In its current stage, AI is very difficult to apply to security defenses for prevention or detection in the true sense of human-like decision making. This is because cybersecurity is not defined by observed rules – like chess or driving a car. AI is challenged to address the unstructured environment and lack of rules within security to address detection, investigation and response. While machine learning is showing interesting capabilities in detecting anomalies and to reduce alert false positives, this is not real AI.  At the same time, improved automation is driving security analyst efficiency and effectiveness when defenses are combined and share data.

Metadata + machine learning
Machine learning allows you to train models for specific use cases to develop baselines to understand what is normal. An undesired activity can be part of the baseline, so you use peer groups to detect these exceptions as collusion between random peers is unlikely. Also, over time baselines shift and models have to be updated with new training sessions, or they can experience ‘drift’ from changes in data sources.

Humans need to closely define use cases, define optimal data sources, provide feedback and refine models, and validate results.

Machine learning is quickly becoming a new feature across a wide variety of security solutions.  It can find anomalies and nuances in data too fine for humans to detect, and on a consistent basis over long periods of time.  For example, DLP is often thought of as a first defense to detect insider threats, however, the reality is DLP alone is not very effective for this specific use case.  Adding DLP data into machine learning models focused on insider threat anomalies has shown to be more effective.

Machine learning paired with metadata, going beyond “data about other data” to provide data lineage, relationships, mapping and optimizing is crucial.  Metadata is technical, operational, business and social data. For example, as digital transformation drives cloud adoption and increasingly more cloud-native apps, identity access becomes a new perimeter.  

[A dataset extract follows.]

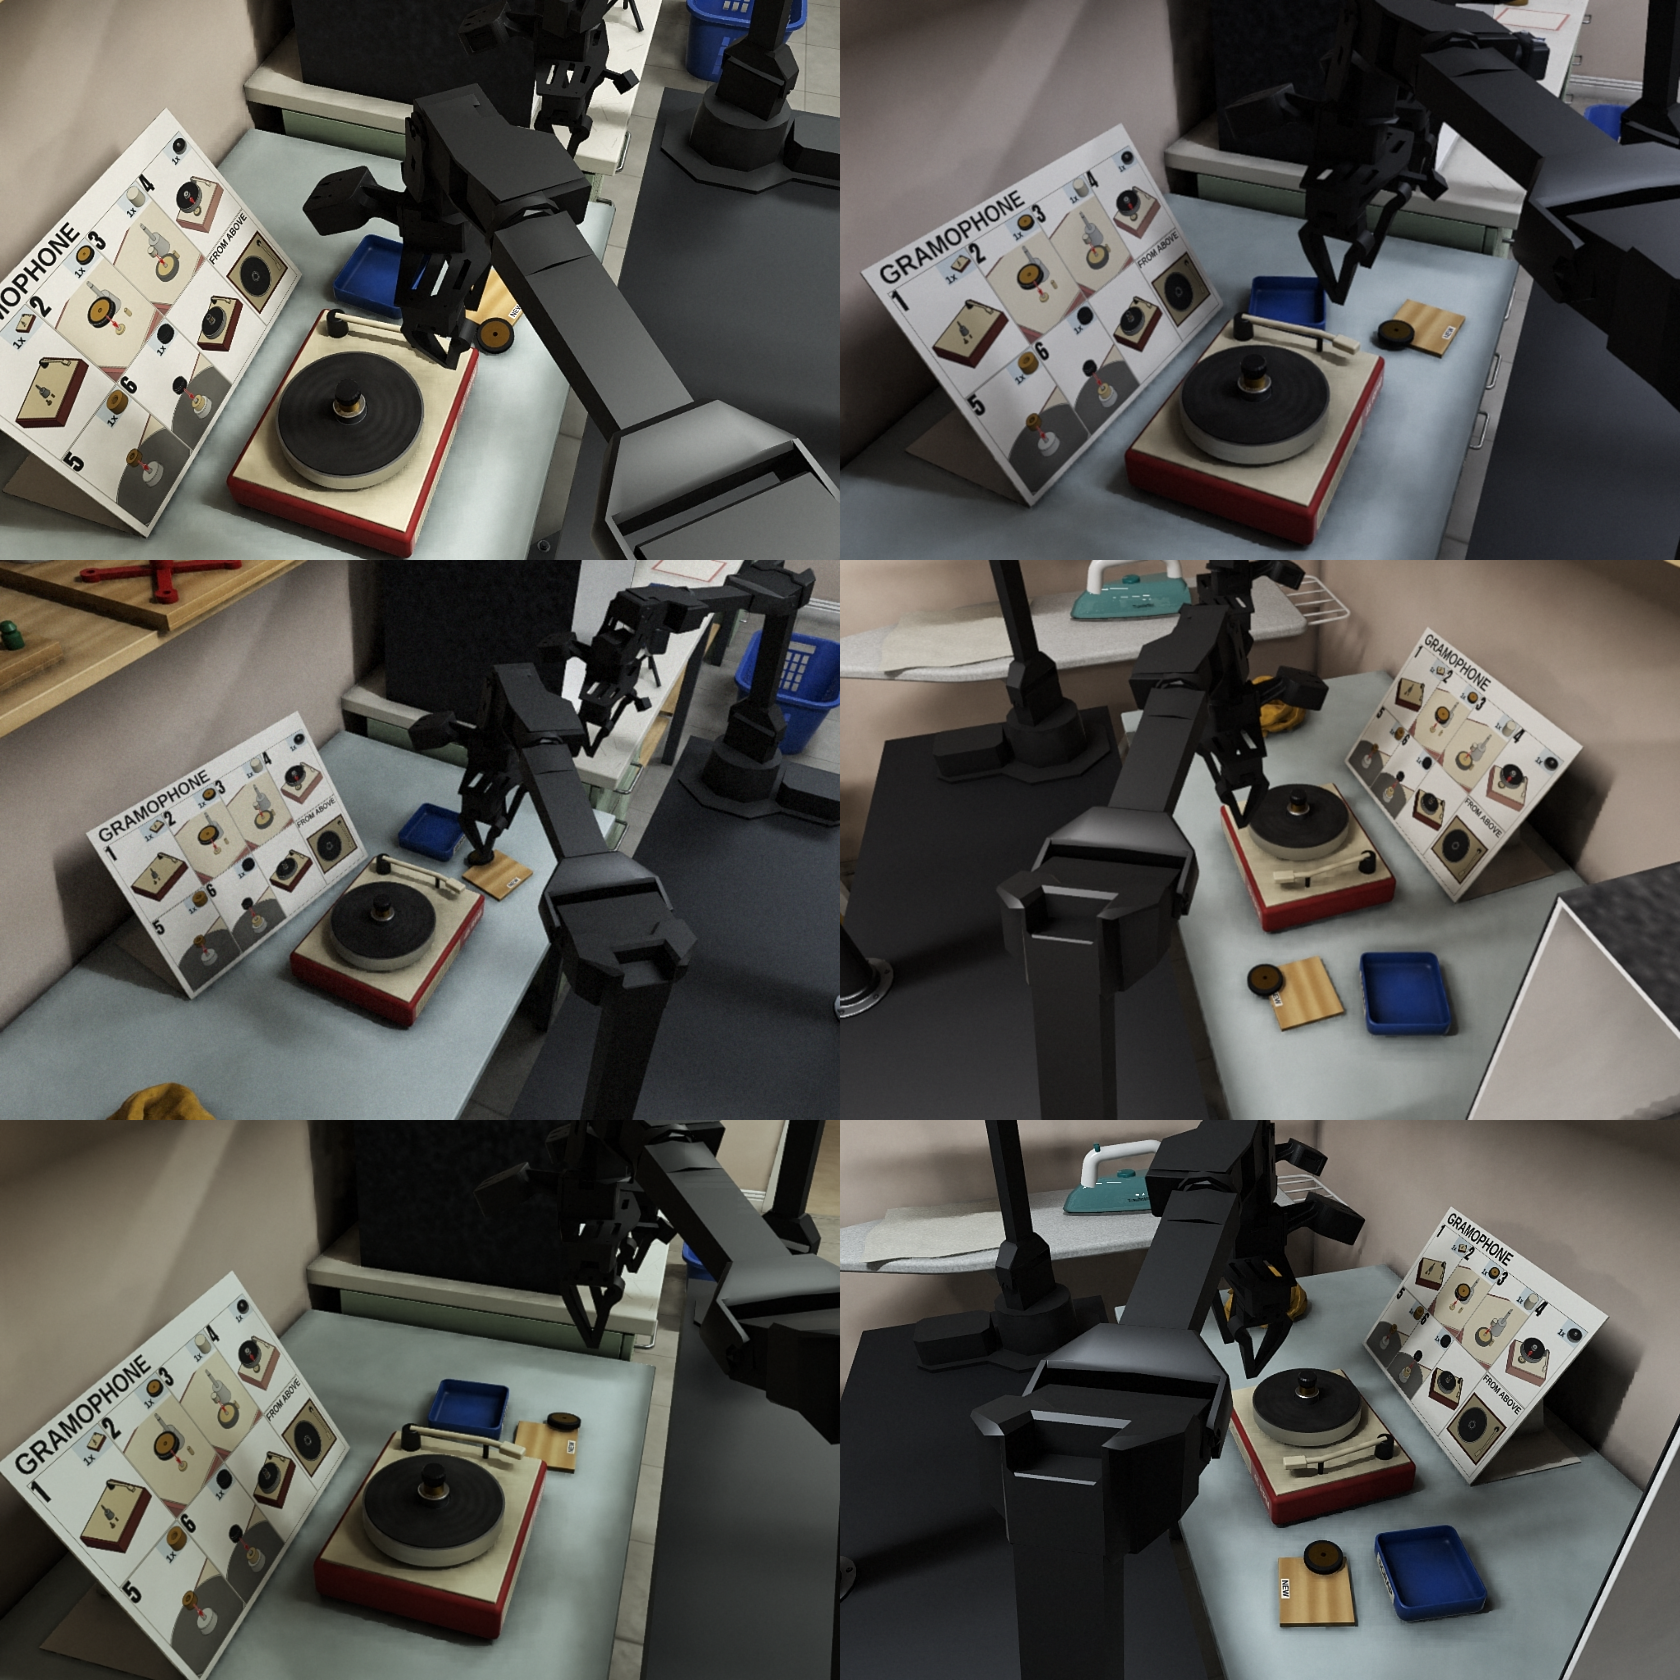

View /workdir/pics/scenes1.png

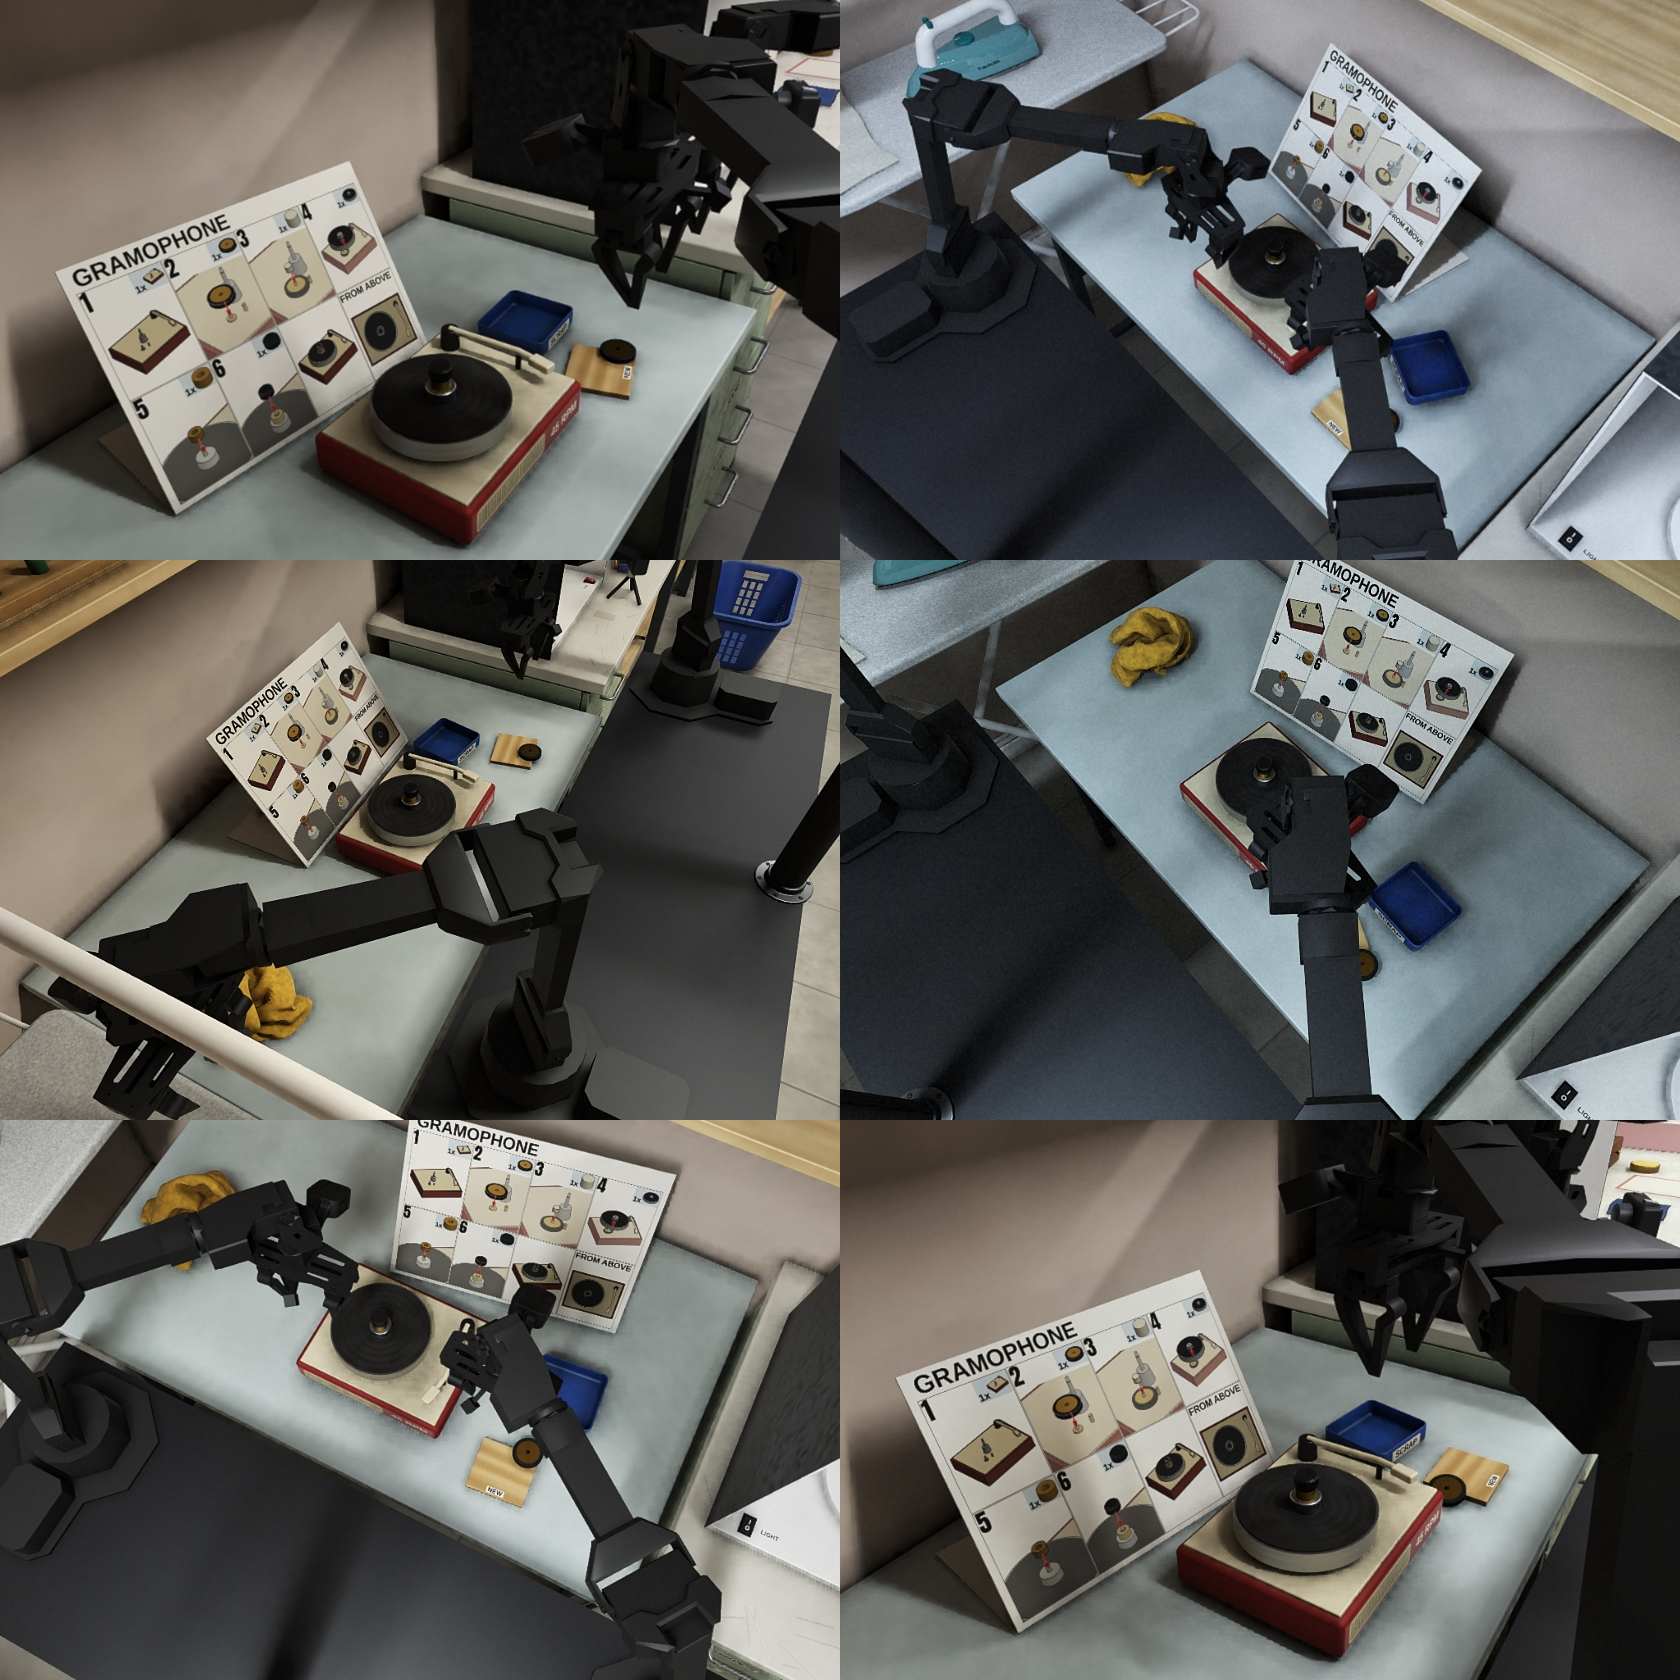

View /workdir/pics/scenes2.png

Traditionally CIOs control identity access management with the objective to enable access while CISOs see the risk. Machine learning has been proven effective to clean up access outliers, dormant accounts, shared access, unknown privilege access, and detecting anomalies based on behavior, peer groups or analytics.  This can augment a SOC team’s perspective for detection, investigation and response viewing identity and access as a threat plane. Without machine learning models and metadata, it would be an exhaustive human effort.

Conclusion
There’s a lot of work to be done before we’ll get an “Alexa” for security. Yes, we can use machine learning to find anomalies in data sets using attributes with variation for specific use cases, but this is more about machine learning and advanced statistics than AI. Instead of looking to AI, enterprises today need to be leveraging metadata, machine learning and advanced statistics, alongside improving detection skills and developing internal threat intelligence.

At this phase of AI’s maturity, quality metadata for cybersecurity is key as it provides content and context at a lower cost than storing the original data itself and is indexed for fast iterative queries used in threat detection and hunting.  AI as a silver bullet is over the horizon and years away, focusing now on quality metadata and specific machine learning models and use cases will provide a better payoff.